The pastor of a Nova Scotia church that hosted an event linked to a COVID-19 spike and three deaths told his parishioners this week that what happened is "unfortunate," but it is all part of God's plan.
Robert Smith, the pastor of Gospel Light Baptist Church in Amherst, N.S., held his first in-person service in three weeks on Sunday and livestreamed video of his sermon on Facebook. The video was later taken down.
At the end of October, Smith's church hosted a multi-day gathering of faith groups from across the province. Public health officials have said more than 100 people attended and were not asked to show proof of vaccination — a violation of public health orders.
"I followed what God wanted us to do," Smith said from the pulpit. "We had a great week of meetings … a young lady got saved."
Three people have died in the past week of COVID-19 — one at a group home in Amherst and two at a long-term care home in Pugwash, N.S. — and the province has said those cases trace back to the Gospel Light event.
Community spread in Nova Scotia's northern and western health zones is "primarily associated" with that event, according to the province.
Rise in hospitalizations, ICU stays
The number of hospitalizations and people in intensive care with COVID-19 has jumped in recent days, prompting Premier Tim Houston to say Monday he was "very upset and concerned."
Smith equated the response his church has received to persecution.
Several times throughout his 30-minute sermon, Smith said people are trying to shame his community, but he urged his parishioners to resist internalizing the feeling, saying it's Satan, "trying to drag us down."
"The Bible says 'all things work together for good.' Hey, some of the things, people that we know that's in hospitals and stuff, that still applies, too," he said.
Smith has not responded to repeated requests for an interview.
Nova Scotia Public Health officials have previously said that about 70 per cent of the religious community that attended last month's event was fully vaccinated, and that the community has been co-operative with contact tracing and testing.
Proof of vaccination is not required at regular religious services, such as Gospel Light's Sunday church service, but is required at any other events hosted by faith groups, such as Gospel Light's "week of meetings."
Masking is mandatory at religious services.

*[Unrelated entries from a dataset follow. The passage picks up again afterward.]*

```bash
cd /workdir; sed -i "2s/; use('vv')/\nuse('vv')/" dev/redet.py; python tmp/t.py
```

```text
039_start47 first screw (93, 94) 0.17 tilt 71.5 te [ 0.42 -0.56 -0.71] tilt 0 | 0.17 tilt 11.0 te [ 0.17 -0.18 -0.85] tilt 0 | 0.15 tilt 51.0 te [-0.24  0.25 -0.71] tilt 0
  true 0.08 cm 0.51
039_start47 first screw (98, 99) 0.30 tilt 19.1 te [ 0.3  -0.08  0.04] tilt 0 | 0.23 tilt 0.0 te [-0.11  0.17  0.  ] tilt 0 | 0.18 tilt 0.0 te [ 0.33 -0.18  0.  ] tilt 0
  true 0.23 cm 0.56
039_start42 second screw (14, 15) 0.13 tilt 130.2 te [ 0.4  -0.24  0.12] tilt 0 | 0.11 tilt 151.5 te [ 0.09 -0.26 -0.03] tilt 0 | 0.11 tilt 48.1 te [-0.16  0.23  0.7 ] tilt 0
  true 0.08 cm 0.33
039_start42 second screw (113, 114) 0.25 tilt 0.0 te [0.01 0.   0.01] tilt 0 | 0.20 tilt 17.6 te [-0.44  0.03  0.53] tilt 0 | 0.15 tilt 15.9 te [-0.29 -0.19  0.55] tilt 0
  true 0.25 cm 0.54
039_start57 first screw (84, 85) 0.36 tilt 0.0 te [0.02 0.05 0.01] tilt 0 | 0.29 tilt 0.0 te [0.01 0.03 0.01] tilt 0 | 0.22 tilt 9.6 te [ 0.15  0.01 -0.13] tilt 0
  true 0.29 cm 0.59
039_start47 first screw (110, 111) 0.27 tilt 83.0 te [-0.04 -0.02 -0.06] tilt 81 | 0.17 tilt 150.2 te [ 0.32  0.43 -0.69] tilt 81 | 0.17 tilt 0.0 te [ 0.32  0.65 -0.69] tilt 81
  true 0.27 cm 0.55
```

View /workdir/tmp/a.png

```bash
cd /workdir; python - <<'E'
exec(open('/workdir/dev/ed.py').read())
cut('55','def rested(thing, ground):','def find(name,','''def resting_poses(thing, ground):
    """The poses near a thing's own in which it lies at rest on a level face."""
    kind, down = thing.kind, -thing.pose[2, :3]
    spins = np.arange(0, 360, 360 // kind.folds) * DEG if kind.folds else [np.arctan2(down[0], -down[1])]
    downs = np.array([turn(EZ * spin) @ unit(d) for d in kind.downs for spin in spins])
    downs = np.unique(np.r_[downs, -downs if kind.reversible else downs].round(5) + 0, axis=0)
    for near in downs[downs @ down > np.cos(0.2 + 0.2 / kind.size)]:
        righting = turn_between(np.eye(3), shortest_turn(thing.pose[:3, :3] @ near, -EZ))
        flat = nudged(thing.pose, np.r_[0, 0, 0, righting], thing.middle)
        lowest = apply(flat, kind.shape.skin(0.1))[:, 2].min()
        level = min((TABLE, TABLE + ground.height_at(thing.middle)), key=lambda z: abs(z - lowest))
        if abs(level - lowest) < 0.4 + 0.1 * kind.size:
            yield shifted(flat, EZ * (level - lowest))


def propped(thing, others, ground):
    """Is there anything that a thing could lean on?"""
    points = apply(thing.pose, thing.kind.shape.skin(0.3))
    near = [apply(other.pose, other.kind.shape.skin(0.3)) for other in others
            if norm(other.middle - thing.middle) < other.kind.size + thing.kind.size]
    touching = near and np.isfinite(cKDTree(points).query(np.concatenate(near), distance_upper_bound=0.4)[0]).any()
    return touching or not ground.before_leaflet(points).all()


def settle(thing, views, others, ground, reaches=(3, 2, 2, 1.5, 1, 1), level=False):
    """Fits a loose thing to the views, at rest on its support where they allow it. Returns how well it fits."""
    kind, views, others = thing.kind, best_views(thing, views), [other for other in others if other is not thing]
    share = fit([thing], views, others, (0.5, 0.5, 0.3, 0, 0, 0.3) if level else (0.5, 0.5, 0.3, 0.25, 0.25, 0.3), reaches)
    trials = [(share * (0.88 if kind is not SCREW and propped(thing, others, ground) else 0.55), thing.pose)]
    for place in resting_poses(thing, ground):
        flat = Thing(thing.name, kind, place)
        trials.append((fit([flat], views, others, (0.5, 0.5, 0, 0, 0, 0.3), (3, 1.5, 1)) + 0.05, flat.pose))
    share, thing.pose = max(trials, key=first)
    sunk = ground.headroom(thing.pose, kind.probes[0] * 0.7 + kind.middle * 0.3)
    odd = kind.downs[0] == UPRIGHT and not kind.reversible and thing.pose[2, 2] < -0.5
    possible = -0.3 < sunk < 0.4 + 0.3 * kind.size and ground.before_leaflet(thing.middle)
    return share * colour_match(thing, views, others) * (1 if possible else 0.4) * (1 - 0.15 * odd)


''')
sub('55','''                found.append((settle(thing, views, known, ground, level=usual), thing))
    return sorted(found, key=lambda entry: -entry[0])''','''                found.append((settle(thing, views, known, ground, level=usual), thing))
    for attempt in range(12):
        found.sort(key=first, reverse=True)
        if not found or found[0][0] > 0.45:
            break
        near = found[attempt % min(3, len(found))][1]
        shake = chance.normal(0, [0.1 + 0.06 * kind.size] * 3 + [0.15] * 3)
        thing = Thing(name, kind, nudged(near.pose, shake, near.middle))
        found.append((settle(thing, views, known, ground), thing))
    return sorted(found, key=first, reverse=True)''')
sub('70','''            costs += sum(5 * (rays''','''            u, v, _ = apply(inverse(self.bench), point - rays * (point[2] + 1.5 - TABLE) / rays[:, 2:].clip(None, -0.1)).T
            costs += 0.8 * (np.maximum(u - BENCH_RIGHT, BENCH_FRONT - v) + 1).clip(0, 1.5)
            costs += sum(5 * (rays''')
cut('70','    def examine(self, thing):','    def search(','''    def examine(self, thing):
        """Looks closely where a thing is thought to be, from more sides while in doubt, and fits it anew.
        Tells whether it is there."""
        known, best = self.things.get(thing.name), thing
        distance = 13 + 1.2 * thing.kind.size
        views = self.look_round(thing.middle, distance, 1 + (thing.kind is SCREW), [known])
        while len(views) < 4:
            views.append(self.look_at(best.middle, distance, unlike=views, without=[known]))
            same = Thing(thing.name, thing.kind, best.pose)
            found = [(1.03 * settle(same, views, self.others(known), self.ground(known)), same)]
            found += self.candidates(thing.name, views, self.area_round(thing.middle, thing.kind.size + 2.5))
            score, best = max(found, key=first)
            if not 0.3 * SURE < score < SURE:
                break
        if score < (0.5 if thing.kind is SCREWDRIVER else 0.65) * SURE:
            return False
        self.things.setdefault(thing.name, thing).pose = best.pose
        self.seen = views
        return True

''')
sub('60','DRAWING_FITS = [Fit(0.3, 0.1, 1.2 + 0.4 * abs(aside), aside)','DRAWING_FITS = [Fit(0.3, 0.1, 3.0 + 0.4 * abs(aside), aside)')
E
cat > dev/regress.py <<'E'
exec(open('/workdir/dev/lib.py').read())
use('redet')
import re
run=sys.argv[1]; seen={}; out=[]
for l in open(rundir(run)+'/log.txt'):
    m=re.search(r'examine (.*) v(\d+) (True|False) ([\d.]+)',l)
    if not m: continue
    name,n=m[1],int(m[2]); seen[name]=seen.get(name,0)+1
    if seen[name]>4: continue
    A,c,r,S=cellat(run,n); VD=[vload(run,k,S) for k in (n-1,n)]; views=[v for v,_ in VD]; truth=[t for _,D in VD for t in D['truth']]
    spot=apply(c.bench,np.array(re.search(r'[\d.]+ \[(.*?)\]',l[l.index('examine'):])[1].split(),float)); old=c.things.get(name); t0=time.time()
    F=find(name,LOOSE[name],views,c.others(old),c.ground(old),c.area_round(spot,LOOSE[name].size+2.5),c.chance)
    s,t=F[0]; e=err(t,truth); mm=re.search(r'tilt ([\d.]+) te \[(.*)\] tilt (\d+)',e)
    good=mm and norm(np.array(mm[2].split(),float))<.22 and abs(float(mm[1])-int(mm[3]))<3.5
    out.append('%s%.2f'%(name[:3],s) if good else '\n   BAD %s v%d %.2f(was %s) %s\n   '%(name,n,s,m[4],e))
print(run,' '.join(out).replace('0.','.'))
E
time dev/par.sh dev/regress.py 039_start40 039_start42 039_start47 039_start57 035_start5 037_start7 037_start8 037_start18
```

As of Monday, Amherst police had not laid any charges.
When Dr. Robert Strang, Nova Scotia's chief medical officer of health, first reported the event and associated spread nearly two weeks ago, he said he planned to reach out to faith leaders across the province to make sure they understood the rules around vaccination and masking.
'They did everything that they could have done'
Brandon Lake, pastor of Amazing Grace Baptist Church in Bridgetown, N.S., said he and about 20 of his congregants attended Gospel Light's event.
"The pastor and the church that organized the event, they did everything that they could have done," Lake said in an interview. "We were operating within the guidelines that were available to the public."
He said Public Health did not make the rules around proof of vaccination requirements clear until after the gathering.
"Meetings like this are things that we do on a fairly regular basis, so we were under no understanding from what we had read or downloaded on the [provincial government's] website that proof of vaccination was required for an event such as that," said Lake, who declined to speak about his own vaccination status or that of his congregants.
Those rules say proof of vaccination is not required for faith events, but is for "indoor and outdoor festivals, special events and arts and culture events," such as the Gospel Light gathering.
Lake said he thinks faith groups have been unfairly targeted in the media as contributors to the spread of COVID-19. He also disputed the reported number of people who were at the gathering, saying there were never more than 100 people.
Asked about the three deaths that have been linked to the event, Lake said he was aware deaths had been announced, but denied the connection.
"I don't think it's fair to say that they're as a result of the faith gathering, but rather they're as a result of more liberty being given to people that are doubly vaccinated who still may be carriers of the virus," said Lake.